Silk fibroin-based piezoelectric nanofibrous scaffolds for rapid wound healing.

Abstract

Piezoelectric polymer nanofibers are attracting increasing attention in the stimulation of cell growth and proliferation in tissue engineering and wound healing applications. However, their intrinsic non-biodegradability in vivo hinders widespread applications in the biological fields. Herein, we designed, synthesized and characterized composite materials of silk fibroin (SF)/LiNbO3 (LN) nanoparticles/MWCNTs by electrospinning technology, which displayed good biocompatibility and comparable piezoelectric properties with an output current of up to 15 nA and output voltage of up to 0.6 V under pressure stimulation, remaining stable after 200 cycles of pressure release without significant decay.
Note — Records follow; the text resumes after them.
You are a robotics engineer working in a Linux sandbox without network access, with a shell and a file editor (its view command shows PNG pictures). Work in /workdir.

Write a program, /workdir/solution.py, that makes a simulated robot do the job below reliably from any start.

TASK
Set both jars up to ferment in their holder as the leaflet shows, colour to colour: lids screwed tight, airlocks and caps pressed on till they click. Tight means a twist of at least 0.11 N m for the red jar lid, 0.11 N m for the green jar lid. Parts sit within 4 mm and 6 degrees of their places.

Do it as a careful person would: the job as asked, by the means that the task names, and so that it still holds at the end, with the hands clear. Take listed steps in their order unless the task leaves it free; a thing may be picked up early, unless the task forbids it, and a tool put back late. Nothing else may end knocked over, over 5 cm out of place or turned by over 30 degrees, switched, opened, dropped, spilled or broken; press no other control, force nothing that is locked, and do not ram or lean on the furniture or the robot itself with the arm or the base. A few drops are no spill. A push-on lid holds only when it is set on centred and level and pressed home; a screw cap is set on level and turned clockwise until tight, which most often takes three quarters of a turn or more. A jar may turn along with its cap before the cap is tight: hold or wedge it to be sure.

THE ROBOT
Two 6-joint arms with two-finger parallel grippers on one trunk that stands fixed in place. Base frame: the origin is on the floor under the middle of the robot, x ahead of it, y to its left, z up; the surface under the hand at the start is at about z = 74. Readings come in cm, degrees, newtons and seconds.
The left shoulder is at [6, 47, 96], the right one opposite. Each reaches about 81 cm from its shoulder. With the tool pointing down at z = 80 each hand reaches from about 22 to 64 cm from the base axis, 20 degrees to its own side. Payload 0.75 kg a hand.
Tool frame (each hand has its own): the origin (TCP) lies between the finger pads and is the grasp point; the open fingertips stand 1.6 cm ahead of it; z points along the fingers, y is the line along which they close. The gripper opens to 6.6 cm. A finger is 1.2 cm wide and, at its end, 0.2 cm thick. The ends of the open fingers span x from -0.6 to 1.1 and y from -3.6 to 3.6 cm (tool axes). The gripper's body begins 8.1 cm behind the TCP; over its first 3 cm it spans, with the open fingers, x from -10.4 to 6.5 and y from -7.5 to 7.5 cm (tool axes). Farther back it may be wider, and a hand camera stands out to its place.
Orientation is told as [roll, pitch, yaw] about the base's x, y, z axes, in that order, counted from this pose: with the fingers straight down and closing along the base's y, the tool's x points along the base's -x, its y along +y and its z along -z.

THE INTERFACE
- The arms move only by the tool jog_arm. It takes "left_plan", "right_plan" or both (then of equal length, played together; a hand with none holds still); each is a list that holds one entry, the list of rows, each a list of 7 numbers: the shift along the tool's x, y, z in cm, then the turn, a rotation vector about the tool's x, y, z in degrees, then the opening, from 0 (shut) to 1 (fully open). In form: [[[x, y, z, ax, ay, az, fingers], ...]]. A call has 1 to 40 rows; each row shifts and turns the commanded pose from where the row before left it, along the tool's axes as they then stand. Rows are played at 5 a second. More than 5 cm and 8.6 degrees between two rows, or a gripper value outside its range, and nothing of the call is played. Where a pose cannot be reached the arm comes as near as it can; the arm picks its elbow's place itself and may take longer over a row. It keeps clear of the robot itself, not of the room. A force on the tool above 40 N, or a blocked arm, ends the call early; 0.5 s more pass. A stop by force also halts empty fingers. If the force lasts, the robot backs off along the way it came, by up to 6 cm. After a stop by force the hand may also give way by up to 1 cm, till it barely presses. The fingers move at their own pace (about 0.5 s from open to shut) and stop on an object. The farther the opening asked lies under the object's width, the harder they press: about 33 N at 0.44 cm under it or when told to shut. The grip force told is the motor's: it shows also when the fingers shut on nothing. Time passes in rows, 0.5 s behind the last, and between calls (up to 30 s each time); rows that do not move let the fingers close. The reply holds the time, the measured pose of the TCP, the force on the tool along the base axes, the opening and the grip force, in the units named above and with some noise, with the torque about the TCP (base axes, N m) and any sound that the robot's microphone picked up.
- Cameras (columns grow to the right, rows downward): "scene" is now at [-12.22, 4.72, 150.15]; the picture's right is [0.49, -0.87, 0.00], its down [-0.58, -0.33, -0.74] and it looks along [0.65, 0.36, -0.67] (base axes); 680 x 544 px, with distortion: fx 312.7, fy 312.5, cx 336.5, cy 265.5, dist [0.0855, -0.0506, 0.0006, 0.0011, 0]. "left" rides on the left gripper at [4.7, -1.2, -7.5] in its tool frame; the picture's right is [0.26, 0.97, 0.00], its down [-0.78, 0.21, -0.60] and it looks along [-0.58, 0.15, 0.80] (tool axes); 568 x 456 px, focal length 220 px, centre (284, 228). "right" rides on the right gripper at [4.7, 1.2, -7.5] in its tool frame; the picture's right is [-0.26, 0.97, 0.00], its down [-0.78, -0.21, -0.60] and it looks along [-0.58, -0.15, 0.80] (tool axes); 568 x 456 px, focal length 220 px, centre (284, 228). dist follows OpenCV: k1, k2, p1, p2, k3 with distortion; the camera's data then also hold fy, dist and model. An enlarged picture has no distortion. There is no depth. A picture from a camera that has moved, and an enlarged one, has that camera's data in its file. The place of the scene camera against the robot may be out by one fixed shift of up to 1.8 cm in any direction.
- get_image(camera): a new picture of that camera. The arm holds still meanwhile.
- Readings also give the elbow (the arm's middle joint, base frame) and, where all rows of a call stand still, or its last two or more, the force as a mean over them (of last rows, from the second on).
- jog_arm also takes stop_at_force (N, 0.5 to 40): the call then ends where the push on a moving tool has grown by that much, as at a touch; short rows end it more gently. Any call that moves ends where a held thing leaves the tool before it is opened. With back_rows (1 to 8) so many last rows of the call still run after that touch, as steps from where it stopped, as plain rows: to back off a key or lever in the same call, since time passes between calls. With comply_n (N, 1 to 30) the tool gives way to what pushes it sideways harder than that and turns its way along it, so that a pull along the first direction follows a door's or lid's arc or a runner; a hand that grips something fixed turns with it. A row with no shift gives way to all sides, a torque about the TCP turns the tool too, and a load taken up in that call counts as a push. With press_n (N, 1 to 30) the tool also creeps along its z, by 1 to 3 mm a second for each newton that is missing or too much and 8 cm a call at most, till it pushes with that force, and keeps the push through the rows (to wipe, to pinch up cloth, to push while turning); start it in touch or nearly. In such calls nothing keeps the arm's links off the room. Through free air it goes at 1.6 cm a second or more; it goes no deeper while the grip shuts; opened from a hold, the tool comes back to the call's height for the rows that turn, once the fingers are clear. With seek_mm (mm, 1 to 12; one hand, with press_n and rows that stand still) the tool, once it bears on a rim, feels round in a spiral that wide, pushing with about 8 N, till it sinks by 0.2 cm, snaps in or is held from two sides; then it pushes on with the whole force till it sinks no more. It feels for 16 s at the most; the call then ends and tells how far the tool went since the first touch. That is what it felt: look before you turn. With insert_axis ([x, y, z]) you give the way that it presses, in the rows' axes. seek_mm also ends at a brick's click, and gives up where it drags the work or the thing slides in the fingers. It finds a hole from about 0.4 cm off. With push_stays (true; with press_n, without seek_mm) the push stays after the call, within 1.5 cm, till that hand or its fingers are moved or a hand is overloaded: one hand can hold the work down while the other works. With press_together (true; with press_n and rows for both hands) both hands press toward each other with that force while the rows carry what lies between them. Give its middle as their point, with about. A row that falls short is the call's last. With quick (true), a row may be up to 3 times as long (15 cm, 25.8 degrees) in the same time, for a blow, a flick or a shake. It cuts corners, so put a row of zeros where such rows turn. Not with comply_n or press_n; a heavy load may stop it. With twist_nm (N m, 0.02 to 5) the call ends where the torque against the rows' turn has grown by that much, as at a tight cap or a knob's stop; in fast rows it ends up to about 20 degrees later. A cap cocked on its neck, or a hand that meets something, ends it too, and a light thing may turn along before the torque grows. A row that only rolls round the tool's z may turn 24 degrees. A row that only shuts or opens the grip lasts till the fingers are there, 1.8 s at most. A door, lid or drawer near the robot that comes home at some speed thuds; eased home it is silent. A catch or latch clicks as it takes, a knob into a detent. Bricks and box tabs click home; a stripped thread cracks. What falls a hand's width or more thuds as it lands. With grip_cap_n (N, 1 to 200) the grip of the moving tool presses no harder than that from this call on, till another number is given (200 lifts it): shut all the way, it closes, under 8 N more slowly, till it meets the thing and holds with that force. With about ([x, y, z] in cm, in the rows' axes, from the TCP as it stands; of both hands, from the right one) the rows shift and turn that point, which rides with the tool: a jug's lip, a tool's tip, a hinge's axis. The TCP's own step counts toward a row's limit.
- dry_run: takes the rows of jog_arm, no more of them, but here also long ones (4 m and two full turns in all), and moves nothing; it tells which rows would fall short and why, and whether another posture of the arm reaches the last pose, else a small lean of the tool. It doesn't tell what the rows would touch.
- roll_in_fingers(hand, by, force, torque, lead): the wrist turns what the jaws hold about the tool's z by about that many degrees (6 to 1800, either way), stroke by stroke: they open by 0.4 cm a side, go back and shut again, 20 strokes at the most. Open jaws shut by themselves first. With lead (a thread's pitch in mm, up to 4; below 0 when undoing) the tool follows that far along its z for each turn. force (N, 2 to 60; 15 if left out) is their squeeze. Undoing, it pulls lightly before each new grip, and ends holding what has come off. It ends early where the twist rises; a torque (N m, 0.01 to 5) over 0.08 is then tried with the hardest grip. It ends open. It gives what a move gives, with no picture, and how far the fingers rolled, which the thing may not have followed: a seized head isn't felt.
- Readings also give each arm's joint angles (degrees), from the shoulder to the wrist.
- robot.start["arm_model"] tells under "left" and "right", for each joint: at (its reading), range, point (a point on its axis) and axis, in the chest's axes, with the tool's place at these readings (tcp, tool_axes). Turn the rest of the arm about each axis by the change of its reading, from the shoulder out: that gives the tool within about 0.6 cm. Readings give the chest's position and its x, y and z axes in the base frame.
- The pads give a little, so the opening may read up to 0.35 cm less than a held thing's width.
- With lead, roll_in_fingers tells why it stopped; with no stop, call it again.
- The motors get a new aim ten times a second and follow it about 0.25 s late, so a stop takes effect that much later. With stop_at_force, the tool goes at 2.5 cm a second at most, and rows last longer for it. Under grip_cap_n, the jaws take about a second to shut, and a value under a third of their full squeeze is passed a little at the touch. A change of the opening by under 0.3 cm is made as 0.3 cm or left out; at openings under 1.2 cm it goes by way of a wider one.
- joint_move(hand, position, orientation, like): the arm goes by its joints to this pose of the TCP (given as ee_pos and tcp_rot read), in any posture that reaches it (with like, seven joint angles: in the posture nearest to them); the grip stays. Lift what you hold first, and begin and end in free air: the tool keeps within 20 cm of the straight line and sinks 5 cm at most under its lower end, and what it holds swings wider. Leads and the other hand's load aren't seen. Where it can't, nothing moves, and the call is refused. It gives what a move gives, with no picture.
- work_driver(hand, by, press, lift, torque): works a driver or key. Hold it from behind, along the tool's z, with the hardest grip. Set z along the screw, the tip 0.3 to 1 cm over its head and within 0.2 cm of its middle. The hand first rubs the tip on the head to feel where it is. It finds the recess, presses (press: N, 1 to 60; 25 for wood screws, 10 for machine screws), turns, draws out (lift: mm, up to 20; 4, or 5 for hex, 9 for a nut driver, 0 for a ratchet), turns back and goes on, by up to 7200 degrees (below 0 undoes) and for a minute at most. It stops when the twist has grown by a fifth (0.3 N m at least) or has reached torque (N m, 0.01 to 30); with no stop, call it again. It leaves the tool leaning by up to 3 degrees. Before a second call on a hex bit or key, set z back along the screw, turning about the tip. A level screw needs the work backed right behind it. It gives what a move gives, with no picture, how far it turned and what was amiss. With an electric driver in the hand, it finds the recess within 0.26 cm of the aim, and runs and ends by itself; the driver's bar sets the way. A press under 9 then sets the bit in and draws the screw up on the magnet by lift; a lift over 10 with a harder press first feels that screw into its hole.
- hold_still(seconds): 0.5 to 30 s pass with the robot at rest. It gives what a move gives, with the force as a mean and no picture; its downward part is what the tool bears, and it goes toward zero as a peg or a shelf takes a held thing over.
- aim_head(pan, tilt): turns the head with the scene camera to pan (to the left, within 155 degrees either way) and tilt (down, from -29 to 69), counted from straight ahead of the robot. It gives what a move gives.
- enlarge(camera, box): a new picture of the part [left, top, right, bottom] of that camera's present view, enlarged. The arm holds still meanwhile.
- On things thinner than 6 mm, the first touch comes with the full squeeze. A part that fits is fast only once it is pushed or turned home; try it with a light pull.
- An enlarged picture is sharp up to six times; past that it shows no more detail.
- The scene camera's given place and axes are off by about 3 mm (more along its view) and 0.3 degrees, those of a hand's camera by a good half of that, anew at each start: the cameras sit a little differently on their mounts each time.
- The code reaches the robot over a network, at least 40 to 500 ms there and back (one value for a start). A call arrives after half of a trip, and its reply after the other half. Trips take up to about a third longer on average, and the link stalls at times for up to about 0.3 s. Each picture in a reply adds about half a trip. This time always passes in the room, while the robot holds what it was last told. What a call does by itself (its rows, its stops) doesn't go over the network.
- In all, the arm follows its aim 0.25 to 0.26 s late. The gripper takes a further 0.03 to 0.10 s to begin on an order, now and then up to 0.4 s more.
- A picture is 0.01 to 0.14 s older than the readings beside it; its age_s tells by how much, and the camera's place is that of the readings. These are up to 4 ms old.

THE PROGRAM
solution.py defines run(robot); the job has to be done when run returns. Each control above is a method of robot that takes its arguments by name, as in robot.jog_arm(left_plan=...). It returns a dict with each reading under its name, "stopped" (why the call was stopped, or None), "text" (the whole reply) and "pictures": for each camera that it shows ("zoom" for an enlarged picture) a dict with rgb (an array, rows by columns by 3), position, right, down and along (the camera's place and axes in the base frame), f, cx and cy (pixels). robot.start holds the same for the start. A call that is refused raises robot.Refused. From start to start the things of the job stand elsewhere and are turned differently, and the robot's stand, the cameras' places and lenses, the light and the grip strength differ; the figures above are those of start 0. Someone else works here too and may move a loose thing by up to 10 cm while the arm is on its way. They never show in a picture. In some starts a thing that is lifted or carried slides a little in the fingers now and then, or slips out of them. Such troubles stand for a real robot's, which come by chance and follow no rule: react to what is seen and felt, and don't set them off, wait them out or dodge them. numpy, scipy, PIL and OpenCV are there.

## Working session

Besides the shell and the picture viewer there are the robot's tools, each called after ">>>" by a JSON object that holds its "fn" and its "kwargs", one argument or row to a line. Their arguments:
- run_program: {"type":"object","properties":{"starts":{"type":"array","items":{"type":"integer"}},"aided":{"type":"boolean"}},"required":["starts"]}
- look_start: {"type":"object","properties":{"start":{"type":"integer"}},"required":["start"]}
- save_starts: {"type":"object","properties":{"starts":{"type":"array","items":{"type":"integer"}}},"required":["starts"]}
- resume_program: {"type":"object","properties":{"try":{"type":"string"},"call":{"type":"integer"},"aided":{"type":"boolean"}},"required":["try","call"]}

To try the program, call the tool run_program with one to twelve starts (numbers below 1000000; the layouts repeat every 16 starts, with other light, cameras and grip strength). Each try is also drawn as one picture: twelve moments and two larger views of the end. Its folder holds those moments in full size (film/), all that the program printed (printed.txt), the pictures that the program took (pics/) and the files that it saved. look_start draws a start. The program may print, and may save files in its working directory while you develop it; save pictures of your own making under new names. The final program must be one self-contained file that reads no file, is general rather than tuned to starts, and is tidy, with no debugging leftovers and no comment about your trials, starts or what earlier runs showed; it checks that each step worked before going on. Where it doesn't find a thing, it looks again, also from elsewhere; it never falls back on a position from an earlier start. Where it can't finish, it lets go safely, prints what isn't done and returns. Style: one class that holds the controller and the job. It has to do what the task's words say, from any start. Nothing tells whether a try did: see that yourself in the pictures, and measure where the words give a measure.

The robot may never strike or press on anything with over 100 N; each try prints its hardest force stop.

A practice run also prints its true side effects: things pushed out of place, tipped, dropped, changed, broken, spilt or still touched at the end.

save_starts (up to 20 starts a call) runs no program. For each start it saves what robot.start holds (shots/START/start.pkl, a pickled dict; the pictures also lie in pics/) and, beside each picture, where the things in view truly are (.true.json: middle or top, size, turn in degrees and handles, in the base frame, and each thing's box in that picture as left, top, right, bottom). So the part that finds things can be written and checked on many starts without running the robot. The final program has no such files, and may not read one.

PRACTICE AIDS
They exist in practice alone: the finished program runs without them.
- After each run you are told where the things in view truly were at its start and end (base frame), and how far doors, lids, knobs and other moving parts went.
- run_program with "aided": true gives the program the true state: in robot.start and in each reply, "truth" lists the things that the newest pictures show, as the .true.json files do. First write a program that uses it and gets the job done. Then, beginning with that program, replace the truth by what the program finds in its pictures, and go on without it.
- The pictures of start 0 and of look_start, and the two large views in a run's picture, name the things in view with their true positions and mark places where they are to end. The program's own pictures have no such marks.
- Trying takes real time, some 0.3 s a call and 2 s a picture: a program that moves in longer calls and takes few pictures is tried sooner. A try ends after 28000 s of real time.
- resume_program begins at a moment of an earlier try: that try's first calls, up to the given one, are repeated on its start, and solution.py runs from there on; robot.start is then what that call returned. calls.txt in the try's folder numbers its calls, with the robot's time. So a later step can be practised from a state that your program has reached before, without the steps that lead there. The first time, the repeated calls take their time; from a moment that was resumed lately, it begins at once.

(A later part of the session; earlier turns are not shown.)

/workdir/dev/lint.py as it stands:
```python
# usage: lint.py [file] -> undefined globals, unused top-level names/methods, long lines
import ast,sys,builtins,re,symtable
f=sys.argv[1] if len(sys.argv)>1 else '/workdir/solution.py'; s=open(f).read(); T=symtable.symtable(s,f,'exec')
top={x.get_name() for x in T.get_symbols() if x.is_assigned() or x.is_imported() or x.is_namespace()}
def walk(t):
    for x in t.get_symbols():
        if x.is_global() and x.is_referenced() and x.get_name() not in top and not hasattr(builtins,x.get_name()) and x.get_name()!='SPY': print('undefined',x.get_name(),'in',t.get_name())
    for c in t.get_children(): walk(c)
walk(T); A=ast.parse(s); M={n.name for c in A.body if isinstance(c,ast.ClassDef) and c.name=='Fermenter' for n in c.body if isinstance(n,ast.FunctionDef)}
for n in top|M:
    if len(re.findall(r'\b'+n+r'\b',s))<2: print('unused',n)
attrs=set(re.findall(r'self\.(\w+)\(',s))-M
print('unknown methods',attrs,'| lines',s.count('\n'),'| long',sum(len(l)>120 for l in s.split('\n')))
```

Meanwhile, the mechanical properties of the LN/CNTs/SF-nanofiber scaffolds (SF-NFSs) are also enhanced, with a tensile strength reaching 12.84 MPa and an elongation at break reaching 80.07%. Importantly, in vitro cell proliferation experiments showed that the LN/CNTs/SF-NFSs promoted cell proliferation at a rate of 43%. Accordingly, the mouse wound healing experiments further indicated that they could accelerate the healing of skin wounds in mice that were continuously moving. Therefore, SF-based piezoelectric nanofibrous scaffolds exhibit potential for use in rapid wound healing and this sheds light on smart treatment for tissue engineering in biomedicine.